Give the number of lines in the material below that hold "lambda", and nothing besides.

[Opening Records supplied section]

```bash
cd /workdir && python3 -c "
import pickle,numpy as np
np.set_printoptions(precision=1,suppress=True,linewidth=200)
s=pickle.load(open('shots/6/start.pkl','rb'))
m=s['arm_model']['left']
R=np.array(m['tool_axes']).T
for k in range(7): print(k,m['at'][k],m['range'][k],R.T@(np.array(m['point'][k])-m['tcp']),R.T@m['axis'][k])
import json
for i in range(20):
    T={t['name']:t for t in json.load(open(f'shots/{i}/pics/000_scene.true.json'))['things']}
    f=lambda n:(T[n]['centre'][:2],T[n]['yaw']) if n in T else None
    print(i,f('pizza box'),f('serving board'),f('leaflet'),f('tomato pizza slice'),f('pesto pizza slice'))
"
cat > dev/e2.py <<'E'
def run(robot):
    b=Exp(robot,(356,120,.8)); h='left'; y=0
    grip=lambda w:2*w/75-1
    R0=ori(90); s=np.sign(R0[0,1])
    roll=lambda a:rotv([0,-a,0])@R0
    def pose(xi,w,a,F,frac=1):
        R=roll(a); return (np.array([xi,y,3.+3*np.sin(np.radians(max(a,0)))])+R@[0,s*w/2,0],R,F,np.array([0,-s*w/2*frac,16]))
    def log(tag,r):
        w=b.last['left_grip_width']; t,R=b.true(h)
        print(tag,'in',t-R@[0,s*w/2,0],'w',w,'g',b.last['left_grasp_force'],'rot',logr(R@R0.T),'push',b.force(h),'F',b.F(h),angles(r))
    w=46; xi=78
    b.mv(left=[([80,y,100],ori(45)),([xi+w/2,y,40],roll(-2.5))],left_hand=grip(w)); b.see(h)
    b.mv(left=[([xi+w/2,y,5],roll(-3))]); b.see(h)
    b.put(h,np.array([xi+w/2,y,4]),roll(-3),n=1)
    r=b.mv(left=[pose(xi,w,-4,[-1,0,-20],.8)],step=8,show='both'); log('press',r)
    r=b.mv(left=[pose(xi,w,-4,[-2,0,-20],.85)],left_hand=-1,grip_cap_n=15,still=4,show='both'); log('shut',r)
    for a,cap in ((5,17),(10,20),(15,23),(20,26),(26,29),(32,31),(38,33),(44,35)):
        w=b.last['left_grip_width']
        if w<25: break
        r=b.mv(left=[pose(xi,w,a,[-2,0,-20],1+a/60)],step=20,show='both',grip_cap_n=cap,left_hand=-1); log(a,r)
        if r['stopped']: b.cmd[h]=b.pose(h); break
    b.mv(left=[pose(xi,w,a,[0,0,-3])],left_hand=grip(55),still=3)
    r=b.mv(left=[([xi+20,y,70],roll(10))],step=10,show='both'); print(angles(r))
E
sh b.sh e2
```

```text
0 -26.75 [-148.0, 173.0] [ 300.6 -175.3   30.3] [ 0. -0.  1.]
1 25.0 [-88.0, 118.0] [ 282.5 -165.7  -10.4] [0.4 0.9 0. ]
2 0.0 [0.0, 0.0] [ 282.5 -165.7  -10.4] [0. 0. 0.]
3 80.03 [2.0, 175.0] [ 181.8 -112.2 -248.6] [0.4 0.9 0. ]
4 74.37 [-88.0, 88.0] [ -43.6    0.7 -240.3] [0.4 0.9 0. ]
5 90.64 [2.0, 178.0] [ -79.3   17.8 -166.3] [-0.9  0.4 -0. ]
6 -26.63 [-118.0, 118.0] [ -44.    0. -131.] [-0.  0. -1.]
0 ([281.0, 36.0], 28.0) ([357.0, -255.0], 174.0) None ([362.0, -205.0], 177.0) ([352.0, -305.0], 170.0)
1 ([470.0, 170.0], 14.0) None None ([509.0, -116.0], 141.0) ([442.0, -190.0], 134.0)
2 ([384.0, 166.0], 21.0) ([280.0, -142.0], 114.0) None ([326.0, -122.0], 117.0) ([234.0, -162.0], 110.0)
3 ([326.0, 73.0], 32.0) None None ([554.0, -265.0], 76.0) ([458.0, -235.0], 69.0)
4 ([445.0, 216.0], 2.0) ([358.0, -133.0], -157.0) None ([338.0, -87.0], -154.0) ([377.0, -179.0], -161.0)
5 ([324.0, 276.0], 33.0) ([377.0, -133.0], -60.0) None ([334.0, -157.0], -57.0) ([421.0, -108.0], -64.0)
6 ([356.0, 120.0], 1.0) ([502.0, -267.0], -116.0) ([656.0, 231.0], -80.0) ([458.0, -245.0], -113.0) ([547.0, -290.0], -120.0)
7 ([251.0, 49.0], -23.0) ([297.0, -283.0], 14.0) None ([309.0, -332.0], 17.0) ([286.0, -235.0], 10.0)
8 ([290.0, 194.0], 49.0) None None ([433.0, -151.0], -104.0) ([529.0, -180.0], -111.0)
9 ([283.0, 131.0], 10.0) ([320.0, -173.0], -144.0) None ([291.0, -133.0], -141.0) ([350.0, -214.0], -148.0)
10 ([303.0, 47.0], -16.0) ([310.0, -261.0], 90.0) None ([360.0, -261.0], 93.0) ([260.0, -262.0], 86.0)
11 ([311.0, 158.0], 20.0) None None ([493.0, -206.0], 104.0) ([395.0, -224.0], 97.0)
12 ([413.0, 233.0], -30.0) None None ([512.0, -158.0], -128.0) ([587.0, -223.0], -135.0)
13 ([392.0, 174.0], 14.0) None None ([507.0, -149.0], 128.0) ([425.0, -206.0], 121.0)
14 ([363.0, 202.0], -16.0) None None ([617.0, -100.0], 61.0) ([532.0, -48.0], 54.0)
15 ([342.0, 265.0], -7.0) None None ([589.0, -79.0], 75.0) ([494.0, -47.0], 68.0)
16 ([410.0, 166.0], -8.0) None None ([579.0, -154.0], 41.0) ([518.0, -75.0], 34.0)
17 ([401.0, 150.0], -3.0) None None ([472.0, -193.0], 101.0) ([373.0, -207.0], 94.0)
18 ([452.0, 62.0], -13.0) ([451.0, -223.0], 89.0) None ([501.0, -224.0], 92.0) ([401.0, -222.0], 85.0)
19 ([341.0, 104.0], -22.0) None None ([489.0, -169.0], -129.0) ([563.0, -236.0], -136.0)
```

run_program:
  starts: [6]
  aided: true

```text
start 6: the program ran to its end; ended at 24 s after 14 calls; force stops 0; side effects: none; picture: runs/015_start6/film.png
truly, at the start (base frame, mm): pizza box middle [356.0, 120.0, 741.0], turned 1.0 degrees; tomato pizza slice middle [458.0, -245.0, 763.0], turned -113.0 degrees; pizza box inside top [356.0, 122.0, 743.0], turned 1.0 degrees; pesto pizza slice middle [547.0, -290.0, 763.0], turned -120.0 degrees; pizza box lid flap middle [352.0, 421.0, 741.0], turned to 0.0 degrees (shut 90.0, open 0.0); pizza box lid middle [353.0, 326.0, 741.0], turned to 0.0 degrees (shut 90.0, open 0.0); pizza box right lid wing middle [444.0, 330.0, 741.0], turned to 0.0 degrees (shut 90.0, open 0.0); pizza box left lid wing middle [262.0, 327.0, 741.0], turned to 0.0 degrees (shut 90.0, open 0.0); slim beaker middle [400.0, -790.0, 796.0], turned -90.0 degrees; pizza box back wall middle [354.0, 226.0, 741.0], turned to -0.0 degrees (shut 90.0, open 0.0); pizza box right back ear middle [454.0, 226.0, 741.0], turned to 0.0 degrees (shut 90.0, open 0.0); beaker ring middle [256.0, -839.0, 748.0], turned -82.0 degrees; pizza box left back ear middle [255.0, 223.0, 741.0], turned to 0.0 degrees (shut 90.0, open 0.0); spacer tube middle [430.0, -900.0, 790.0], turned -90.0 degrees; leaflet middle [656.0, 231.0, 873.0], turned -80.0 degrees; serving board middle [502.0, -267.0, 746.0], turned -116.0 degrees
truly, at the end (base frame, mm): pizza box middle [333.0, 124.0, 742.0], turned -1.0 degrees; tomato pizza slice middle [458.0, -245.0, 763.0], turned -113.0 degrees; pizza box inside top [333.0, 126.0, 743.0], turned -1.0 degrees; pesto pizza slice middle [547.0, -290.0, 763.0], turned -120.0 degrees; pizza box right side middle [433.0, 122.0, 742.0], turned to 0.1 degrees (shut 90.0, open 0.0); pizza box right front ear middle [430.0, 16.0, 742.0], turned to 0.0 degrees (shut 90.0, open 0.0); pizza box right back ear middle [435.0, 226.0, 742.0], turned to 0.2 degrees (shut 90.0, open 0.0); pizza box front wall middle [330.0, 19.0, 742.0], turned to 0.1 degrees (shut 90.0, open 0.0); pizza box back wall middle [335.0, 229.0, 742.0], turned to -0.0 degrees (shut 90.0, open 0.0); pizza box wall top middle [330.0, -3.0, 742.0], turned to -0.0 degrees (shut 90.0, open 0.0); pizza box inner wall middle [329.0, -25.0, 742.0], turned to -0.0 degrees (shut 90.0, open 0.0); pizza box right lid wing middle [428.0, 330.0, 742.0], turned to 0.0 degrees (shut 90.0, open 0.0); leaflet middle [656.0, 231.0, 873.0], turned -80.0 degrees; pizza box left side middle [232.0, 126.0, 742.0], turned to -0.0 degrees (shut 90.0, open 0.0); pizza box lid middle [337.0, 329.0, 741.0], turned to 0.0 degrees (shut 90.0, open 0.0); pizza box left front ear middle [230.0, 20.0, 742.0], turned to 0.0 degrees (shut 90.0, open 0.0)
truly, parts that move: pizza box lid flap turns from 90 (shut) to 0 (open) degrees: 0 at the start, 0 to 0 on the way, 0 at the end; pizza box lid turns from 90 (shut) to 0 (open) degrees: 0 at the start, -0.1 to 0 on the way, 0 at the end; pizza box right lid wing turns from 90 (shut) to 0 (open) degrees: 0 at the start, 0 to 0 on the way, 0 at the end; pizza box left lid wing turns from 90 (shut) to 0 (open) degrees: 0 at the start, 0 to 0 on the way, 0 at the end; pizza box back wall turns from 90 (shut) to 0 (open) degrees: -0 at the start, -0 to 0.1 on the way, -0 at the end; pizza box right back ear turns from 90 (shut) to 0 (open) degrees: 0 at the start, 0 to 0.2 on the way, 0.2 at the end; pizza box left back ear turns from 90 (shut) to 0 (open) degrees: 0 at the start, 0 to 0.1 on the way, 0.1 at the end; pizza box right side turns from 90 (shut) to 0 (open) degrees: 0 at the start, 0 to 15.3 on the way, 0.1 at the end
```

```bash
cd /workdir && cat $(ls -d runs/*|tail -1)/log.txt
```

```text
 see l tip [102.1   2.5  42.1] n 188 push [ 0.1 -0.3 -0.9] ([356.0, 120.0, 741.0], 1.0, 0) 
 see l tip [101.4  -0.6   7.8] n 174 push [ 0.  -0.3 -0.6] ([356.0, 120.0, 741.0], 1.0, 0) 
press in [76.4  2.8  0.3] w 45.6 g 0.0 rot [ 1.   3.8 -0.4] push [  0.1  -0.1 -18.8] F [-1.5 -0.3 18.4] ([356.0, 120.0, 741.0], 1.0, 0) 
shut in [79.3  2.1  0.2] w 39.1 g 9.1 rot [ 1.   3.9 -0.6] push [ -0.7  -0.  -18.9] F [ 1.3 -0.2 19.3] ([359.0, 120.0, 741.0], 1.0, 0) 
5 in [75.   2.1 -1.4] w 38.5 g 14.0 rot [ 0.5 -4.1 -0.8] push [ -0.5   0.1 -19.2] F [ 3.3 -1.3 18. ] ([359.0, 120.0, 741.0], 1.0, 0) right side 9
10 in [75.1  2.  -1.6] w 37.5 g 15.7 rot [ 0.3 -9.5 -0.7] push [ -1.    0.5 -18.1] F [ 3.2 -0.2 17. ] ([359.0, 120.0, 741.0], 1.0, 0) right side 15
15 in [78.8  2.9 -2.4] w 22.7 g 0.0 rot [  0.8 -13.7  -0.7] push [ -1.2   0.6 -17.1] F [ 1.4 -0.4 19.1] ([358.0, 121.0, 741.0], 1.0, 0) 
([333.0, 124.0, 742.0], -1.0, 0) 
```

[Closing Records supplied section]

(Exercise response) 3